Elon Musk and the U.S. Securities and Exchange Commission are in settlement discussions over a lawsuit accusing the world’s richest person of waiting too long to disclose his early purchases of Twitter stock in 2022. A resolution, if reached, would close one of the most high-profile and contentious regulatory fights in recent years.
Both sides confirmed in a court filing this week that they are actively exploring a potential resolution that could make further legal proceedings unnecessary. They jointly asked a federal judge in Washington to push back a procedural deadline by two weeks to allow those discussions to continue. The SEC declined to comment publicly on the matter.
What the lawsuit is about
The SEC filed suit in January 2025, alleging that Musk waited 11 days beyond the legal deadline to disclose that he had acquired an initial stake of more than 5 percent in Twitter in late March and early April of 2022. Regulators argued that the delay allowed him to continue purchasing shares at prices that had not yet reflected his growing position in the company, enabling him to buy more than $500 million worth of stock at what the agency described as artificially low prices.
The SEC has sought a civil fine from Musk and the return of roughly $150 million it claims he saved at the expense of investors who sold their shares without knowing a major buyer was quietly accumulating a position. Musk has maintained that the delay was unintentional and has accused the agency of targeting him in violation of his constitutional rights.
The settlement discussions come roughly six weeks after a federal judge rejected Musk’s effort to have the case thrown out entirely. They also come as the SEC operates under new leadership following a shift in the agency’s enforcement priorities.

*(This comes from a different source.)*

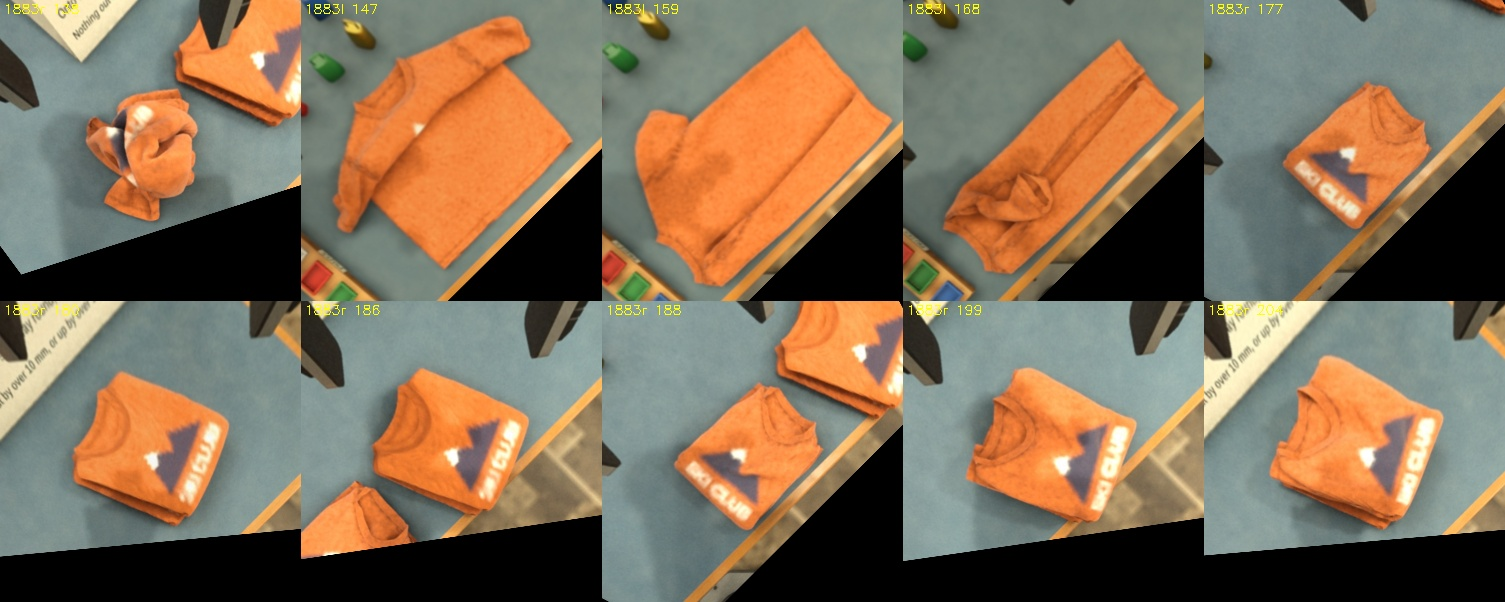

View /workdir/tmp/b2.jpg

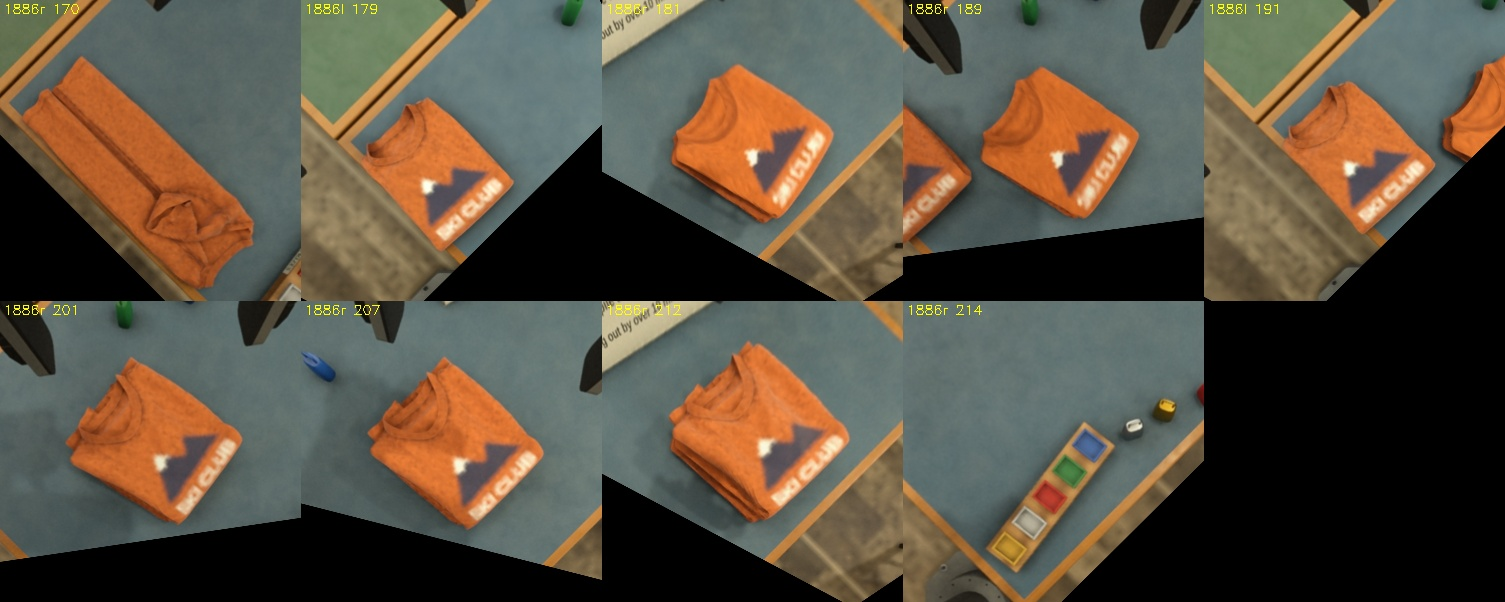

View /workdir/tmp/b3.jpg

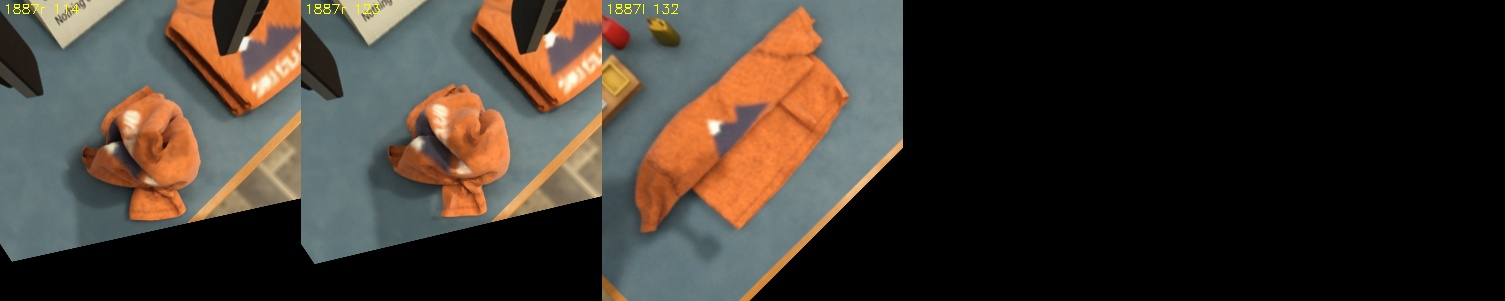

A pattern of regulatory friction
This would not be the first time Musk has resolved a dispute with the SEC through a settlement. In 2018, the agency charged him with securities fraud after he posted on Twitter that he had secured funding to take Tesla private, a claim that turned out to be premature. That case ended with Musk paying a $20 million civil penalty, agreeing to step down as Tesla’s chairman and accepting oversight of certain social media communications by company lawyers.
The relationship between Musk and the SEC has remained tense in the years since, making the current settlement talks all the more notable.
The broader Musk legal picture
A separate legal matter involving Twitter is also moving through the courts. A jury in San Francisco recently heard closing arguments in a case brought by former Twitter shareholders who allege that Musk misled them during his on-again, off-again attempt to walk away from the $44 billion acquisition. Musk argued at the time that the platform had more fake accounts than it had disclosed, which he used as justification for trying to exit the deal.
Twitter, which Musk eventually completed the purchase of and rebranded as X, is now part of a rapidly expanding corporate empire. Last month, X was folded into SpaceX following that company’s acquisition of Musk’s artificial intelligence venture xAI. The combined entity has been valued at approximately $1.25 trillion, making it the most valuable private company in the world. SpaceX is reported to be considering an initial public offering as early as this June.
Musk’s personal fortune stood at roughly $834 billion as of this week, a figure that represents more than triple the wealth of the second-richest person on that ranking.